How to Respond to a Lawsuit in Georgia: Answer a Complaint (2026)
Reviewed by DocDraft Legal Team. Georgia. Last updated 2026-06-02
In Georgia, a defendant served with a summons and complaint must file a written answer to avoid a default judgment, and the deadline turns on which court your case is in. Under O.C.G.A. § 9-11-12(a), the answer in a general civil case in Superior Court or State Court is due within 30 calendar days after the service of the summons and complaint. A small claims case in Magistrate Court (claims up to $15,000) uses the same 30 calendar days under O.C.G.A. § 15-10-43(c), and a response to a divorce or family petition also follows the 30-day rule. The short track is eviction. In a dispossessory (eviction) case, O.C.G.A. § 44-7-51(b) gives the defendant only 7 calendar days from the date of service to file an answer, and those 7 days include weekends and holidays. If you miss your deadline, the plaintiff can ask the judge for a default judgment under O.C.G.A. § 9-11-55, which in Georgia you can open as a matter of right within 15 calendar days after the default by paying costs.

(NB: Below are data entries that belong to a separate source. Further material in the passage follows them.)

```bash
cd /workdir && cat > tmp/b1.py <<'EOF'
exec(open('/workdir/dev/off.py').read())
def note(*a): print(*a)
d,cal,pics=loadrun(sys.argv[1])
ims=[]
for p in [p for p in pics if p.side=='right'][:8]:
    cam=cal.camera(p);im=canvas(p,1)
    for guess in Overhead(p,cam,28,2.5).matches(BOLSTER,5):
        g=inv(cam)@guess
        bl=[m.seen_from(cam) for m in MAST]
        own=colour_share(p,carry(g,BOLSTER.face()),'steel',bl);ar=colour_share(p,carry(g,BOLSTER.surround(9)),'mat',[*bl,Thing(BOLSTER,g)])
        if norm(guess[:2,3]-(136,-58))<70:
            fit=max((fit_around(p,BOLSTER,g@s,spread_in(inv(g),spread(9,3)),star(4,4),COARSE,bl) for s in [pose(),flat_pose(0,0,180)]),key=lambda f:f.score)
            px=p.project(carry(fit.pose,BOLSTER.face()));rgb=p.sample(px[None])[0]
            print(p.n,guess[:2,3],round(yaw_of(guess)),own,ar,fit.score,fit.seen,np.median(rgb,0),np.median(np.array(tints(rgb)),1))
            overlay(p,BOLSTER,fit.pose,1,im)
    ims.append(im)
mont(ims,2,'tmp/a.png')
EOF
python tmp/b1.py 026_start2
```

How long do I have to respond to a lawsuit in Georgia?
It depends on the court. For a general civil case in Superior Court or State Court, O.C.G.A. § 9-11-12(a) gives you 30 calendar days after the date you were served with the summons and complaint to file your answer. A Magistrate Court (small claims) case uses the same 30 calendar days under O.C.G.A. § 15-10-43(c). The major exception is eviction: in a dispossessory case, O.C.G.A. § 44-7-51(b) gives you only 7 calendar days from service, and those 7 days include weekends and holidays.
How do I respond to a summons and complaint in Georgia?
You respond by filing a written answer with the clerk of the court named in the summons, then serving a copy on the plaintiff or the plaintiff's attorney under O.C.G.A. § 9-11-5(b) and filing a certificate of service. You can file in person, by mail, or electronically, and many Georgia courts now mandate e-filing through eFileGA or PeachCourt for civil cases. Your answer responds to each numbered paragraph of the complaint and states any affirmative defenses you have.
What happens if I don't answer a summons in Georgia?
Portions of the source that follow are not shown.